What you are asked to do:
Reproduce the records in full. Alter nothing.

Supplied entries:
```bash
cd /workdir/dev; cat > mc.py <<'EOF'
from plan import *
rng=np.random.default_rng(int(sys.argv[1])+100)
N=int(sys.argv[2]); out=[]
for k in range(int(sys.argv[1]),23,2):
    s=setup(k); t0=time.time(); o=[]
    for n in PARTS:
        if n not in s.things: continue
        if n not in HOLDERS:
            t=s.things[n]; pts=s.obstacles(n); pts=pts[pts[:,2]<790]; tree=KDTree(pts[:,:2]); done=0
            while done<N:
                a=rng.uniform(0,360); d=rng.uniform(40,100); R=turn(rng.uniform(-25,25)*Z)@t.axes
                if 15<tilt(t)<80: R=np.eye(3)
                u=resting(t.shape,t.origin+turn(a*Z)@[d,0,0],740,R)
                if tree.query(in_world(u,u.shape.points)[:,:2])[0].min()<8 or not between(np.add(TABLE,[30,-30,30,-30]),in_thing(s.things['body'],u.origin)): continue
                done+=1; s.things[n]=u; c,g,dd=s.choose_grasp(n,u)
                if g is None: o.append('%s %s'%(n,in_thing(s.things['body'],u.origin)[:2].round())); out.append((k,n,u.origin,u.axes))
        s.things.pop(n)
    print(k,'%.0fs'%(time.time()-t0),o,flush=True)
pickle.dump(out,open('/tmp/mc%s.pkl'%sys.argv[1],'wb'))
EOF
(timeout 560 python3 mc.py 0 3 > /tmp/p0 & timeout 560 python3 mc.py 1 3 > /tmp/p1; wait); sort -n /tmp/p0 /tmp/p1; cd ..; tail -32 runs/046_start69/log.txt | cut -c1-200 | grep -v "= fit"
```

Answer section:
```bash
cd /workdir/dev; cat > mc.py <<'EOF'
from plan import *
rng=np.random.default_rng(int(sys.argv[1])+100)
N=int(sys.argv[2]); out=[]
for k in range(int(sys.argv[1]),23,2):
    s=setup(k); t0=time.time(); o=[]
    for n in PARTS:
        if n not in s.things: continue
        if n not in HOLDERS:
            t=s.things[n]; pts=s.obstacles(n); pts=pts[pts[:,2]<790]; tree=KDTree(pts[:,:2]); done=0
            while done<N:
                a=rng.uniform(0,360); d=rng.uniform(40,100); R=turn(rng.uniform(-25,25)*Z)@t.axes
                if 15<tilt(t)<80: R=np.eye(3)
                u=resting(t.shape,t.origin+turn(a*Z)@[d,0,0],740,R)
                if tree.query(in_world(u,u.shape.points)[:,:2])[0].min()<8 or not between(np.add(TABLE,[30,-30,30,-30]),in_thing(s.things['body'],u.origin)): continue
                done+=1; s.things[n]=u; c,g,dd=s.choose_grasp(n,u)
                if g is None: o.append('%s %s'%(n,in_thing(s.things['body'],u.origin)[:2].round())); out.append((k,n,u.origin,u.axes))
        s.things.pop(n)
    print(k,'%.0fs'%(time.time()-t0),o,flush=True)
pickle.dump(out,open('/tmp/mc%s.pkl'%sys.argv[1],'wb'))
EOF
(timeout 560 python3 mc.py 0 3 > /tmp/p0 & timeout 560 python3 mc.py 1 3 > /tmp/p1; wait); sort -n /tmp/p0 /tmp/p1; cd ..; tail -32 runs/046_start69/log.txt | cut -c1-200 | grep -v "= fit"
```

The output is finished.